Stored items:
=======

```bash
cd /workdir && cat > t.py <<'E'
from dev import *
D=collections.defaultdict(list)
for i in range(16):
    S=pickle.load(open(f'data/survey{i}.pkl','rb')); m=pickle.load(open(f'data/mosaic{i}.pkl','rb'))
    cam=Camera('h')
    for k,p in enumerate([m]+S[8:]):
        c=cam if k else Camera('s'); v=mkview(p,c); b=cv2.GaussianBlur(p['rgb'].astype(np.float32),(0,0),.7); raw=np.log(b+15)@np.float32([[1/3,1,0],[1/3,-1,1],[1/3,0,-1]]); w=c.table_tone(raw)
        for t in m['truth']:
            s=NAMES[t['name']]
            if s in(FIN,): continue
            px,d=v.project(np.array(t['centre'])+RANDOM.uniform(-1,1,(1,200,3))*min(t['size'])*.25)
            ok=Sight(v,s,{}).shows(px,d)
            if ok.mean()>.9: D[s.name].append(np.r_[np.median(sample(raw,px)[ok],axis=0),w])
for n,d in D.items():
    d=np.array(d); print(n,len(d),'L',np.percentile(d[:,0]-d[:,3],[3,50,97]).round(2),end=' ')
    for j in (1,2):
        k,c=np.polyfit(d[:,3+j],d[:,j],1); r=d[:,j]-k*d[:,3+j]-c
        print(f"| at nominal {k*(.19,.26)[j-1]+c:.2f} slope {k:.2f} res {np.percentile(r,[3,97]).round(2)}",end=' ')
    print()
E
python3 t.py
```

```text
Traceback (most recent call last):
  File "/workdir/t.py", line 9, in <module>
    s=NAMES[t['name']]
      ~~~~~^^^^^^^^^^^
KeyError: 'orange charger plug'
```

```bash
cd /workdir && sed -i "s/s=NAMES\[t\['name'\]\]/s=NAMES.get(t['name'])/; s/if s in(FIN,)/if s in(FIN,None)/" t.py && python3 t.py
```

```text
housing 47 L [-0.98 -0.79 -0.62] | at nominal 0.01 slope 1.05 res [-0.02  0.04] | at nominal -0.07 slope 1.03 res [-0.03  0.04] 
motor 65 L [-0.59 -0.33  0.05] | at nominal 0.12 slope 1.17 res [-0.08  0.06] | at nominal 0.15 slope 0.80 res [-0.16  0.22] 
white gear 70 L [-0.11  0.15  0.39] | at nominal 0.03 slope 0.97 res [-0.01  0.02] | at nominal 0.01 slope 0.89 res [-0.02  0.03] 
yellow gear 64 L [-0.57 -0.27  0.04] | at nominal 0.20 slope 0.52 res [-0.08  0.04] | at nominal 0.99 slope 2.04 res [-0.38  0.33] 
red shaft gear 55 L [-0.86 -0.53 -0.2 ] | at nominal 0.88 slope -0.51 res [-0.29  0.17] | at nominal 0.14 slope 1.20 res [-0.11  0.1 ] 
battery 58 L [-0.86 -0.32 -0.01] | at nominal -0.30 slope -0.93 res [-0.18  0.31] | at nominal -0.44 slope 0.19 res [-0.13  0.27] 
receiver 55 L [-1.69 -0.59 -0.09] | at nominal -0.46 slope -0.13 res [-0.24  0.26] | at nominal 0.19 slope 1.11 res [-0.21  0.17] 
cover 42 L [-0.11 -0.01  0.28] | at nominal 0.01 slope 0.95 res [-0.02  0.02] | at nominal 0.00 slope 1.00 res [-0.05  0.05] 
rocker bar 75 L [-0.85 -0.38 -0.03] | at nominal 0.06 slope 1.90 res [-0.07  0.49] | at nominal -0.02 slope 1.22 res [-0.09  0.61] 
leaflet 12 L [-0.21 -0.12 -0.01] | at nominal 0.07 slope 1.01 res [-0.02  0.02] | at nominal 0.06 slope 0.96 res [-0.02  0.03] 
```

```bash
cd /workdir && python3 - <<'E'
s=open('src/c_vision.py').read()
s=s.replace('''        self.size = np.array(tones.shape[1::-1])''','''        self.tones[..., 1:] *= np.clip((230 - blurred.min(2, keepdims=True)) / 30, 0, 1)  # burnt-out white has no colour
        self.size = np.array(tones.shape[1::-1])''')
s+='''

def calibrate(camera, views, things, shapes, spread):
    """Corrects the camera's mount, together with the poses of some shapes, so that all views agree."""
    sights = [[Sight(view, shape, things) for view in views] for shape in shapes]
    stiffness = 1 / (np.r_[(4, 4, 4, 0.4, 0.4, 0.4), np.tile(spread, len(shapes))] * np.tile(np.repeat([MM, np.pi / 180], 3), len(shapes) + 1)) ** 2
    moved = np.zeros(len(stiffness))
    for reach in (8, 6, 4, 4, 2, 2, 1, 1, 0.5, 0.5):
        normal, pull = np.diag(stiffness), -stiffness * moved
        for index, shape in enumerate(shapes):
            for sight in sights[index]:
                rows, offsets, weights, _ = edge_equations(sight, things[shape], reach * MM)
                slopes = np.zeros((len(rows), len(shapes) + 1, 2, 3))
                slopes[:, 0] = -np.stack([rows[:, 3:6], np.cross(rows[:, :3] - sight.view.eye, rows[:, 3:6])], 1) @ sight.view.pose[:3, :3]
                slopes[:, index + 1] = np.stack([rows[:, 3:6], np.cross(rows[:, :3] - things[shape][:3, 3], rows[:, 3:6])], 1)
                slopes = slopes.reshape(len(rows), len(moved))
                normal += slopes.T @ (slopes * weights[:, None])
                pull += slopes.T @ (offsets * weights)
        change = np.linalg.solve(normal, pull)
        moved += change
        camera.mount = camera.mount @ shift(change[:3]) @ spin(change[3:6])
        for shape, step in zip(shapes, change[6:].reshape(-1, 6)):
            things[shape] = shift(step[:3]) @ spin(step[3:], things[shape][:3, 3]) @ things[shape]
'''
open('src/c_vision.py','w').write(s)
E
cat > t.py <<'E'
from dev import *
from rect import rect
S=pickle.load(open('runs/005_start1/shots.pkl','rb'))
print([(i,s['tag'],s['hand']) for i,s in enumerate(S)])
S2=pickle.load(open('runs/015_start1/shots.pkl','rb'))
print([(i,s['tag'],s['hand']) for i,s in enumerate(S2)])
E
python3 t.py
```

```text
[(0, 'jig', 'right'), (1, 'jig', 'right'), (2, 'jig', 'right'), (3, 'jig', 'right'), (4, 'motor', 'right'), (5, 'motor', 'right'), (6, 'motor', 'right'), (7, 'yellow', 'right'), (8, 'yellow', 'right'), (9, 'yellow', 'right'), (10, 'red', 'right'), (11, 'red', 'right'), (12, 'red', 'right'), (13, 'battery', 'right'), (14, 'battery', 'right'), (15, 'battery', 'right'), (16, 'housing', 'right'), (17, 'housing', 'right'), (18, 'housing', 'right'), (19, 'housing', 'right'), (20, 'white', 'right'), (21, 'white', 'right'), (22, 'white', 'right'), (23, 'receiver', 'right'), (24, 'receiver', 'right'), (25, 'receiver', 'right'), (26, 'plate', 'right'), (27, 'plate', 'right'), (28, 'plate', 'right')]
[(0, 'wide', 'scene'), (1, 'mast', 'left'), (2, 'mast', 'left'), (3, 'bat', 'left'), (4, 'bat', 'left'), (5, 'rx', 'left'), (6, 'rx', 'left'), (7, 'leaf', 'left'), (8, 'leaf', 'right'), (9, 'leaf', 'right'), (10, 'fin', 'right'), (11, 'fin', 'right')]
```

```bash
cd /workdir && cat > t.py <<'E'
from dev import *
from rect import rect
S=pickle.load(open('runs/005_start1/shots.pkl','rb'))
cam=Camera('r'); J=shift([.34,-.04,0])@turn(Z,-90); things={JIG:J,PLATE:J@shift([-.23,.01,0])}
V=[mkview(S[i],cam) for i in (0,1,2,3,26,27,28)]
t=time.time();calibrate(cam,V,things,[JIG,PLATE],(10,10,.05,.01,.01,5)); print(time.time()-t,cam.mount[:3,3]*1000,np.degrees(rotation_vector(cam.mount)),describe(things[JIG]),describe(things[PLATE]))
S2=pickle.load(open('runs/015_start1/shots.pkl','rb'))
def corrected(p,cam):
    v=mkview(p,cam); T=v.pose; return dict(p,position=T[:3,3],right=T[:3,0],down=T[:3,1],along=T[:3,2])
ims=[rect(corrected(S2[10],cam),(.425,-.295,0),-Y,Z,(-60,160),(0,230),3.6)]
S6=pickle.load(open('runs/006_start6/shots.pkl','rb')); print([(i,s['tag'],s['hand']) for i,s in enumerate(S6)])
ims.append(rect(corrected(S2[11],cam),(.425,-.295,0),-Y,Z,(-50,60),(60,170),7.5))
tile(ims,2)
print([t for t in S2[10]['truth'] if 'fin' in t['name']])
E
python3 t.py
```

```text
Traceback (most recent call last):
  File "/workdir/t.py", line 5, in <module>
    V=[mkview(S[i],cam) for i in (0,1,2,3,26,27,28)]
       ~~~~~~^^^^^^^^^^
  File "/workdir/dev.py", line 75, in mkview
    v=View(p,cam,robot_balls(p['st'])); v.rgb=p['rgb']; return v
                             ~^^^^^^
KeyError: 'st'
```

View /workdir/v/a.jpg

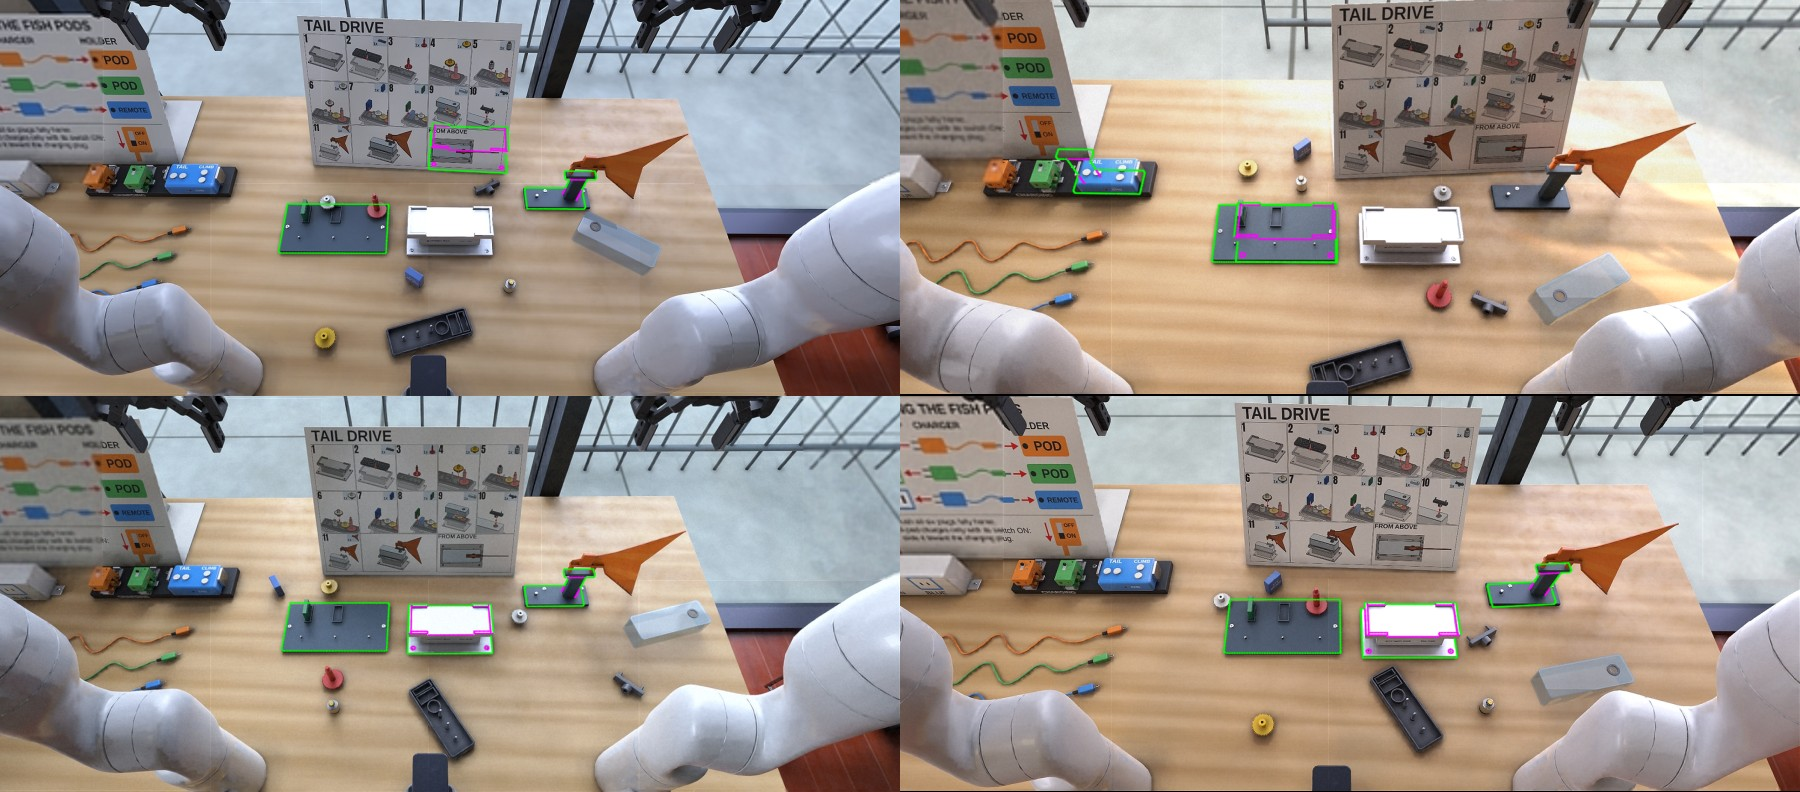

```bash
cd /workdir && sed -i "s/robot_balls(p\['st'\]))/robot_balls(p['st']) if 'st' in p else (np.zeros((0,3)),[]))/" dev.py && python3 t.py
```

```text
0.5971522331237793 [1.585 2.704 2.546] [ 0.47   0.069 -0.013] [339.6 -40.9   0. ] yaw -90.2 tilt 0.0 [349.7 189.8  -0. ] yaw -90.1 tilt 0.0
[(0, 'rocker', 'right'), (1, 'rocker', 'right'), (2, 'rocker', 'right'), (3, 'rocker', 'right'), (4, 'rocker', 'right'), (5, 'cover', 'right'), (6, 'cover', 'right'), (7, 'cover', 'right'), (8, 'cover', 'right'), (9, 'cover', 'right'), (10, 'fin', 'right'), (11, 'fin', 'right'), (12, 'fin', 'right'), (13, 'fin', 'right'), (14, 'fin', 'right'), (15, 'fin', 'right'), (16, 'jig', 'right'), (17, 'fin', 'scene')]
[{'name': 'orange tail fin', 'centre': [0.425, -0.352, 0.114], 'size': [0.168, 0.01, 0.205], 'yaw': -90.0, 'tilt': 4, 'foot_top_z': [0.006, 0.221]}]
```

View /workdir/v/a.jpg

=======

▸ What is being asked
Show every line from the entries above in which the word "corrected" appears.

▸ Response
def corrected(p,cam):
ims=[rect(corrected(S2[10],cam),(.425,-.295,0),-Y,Z,(-60,160),(0,230),3.6)]
ims.append(rect(corrected(S2[11],cam),(.425,-.295,0),-Y,Z,(-50,60),(60,170),7.5))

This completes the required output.